U, H, W, Il n’y a pas que le V et la Ligne pour les Moteurs !

Les moteurs en V et les moteurs en ligne constituent l’architecture de la majorité des moteurs de la production automobile. Pourtant, à travers les ans, diverses autres architectures ont été essayées, mais le succès n’a pas toujours été là !

Avant de commencer, je n’oublie pas, les moteurs rotatifs qui ont déjà eu leur quart d’heure de gloire dans cet article. Je n’oublie pas non plus les moteurs à plats et les boxer. On en parle dans notre article consacré aux Ferrari Berlinetta Boxer.

Le Moteur en H, un podium en F1 !

Le Moteur en H présente quelques avantages. Il est constitué de deux moteurs à plat, identiques, montés l’un au dessus de l’autre. Utilisé en aviation, il a l’avantage de permettre de loger plus de cylindres qu’un V dans le même espace. Sur terre, il est utilisé dans des chars.

Mais l’automobile s’y intéresse aussi. En 1966 la F1 fait sa révolution cette année là. Depuis 5 ans les petits moteurs 1.5 litres étaient la norme. Elle repasse alors à 3 litres. British Racing Motors, qui produit aussi ses châssis, se lance dans la construction d’un moteur en H pour sa BRM P83.
A la base les anglais vont utiliser deux V8 de 1.5 litres. Ils sont aplatis, mis l’un au dessus de l’autre et reliés entre eux via une cascade d’engrenage. Le moteur est donc un H16 de 3 litres.

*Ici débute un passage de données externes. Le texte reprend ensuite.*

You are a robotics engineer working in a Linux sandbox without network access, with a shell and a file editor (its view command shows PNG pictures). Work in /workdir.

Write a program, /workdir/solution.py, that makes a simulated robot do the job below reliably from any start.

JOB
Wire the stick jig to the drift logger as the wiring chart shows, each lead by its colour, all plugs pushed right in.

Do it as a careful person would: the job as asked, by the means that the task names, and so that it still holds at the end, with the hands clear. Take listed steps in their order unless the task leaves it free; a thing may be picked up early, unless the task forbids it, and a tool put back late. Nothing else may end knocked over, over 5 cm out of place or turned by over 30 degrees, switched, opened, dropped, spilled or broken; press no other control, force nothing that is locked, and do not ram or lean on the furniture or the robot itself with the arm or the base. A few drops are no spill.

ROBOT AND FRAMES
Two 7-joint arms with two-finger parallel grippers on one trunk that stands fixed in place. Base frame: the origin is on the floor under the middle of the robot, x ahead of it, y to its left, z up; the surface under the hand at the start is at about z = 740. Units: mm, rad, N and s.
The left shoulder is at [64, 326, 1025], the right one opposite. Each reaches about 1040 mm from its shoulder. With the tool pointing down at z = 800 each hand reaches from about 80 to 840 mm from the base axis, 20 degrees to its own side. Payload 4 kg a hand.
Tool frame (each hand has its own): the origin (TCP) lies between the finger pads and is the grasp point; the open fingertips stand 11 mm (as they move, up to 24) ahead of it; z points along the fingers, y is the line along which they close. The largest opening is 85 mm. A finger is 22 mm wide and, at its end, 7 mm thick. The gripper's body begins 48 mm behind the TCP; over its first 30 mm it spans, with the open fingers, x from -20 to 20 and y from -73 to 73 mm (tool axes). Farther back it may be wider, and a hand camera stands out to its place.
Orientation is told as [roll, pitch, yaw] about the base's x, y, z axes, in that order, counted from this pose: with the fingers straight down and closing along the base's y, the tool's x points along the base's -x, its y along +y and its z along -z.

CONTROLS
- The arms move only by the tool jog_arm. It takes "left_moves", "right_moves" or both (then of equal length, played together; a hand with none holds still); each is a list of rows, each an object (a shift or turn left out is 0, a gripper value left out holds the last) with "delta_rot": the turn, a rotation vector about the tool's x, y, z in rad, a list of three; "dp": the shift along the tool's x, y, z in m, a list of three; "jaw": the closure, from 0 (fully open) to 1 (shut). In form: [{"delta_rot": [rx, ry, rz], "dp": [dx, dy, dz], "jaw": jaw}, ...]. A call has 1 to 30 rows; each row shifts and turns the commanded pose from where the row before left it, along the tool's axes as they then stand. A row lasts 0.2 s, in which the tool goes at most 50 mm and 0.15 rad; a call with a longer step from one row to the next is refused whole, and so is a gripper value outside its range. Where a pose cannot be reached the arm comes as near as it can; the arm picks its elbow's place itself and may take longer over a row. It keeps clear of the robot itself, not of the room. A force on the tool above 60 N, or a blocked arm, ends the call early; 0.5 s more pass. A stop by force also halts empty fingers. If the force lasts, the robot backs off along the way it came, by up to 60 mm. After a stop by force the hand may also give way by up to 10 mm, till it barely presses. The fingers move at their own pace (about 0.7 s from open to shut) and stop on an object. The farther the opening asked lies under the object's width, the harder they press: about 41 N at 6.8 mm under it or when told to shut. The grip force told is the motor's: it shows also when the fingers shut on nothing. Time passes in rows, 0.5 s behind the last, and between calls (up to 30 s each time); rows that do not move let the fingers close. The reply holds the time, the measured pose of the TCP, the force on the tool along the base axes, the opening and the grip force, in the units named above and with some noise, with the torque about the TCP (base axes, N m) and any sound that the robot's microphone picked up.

Le moteur est lourd, 250 kg lors de son introduction. Il compense son poids par une puissance honorable de 420 ch  à 10.250 tr/min. C’est bien, mais les 16 cylindres avalent beaucoup de carburant. Du coup le facteur poids de l’essence embarquée est aussi un problème.

Le problème est que BRM développe aussi d’autres moteurs, au cas où et pour ses clients. Du coup ce moteur va souffrir de gros problèmes de développement. Les masselottes servant à équilibrer les arbres à cames se détachent causant de nombreux abandons au début. Le moteur évoluera au fil du temps, passant de 32 à 64 soupapes, et réduisant son poids.

Au niveau sportif, le châssis, bien pensé est pénalisé par ce lourd moteur. En 1966, la voiture ne fera que trois courses, six départs avec Hill et Stewart, tous sanctionnés par des abandons !
En 1967 elle marquera 17 points, dont 6 pour le seul podium de l’auto avec Jackie Stewart au Grand Prix de Belgique.

Mais le H16 va aussi se retrouver… chez Lotus ! La Lotus 43 est dérivée de la 33 et reçoit ce moteur, pour 1966 également. Sauf que sur les 7 départs de la voiture, une a été victorieuse ! Clark s’adjuge en effet le Grand Prix des USA cette année là !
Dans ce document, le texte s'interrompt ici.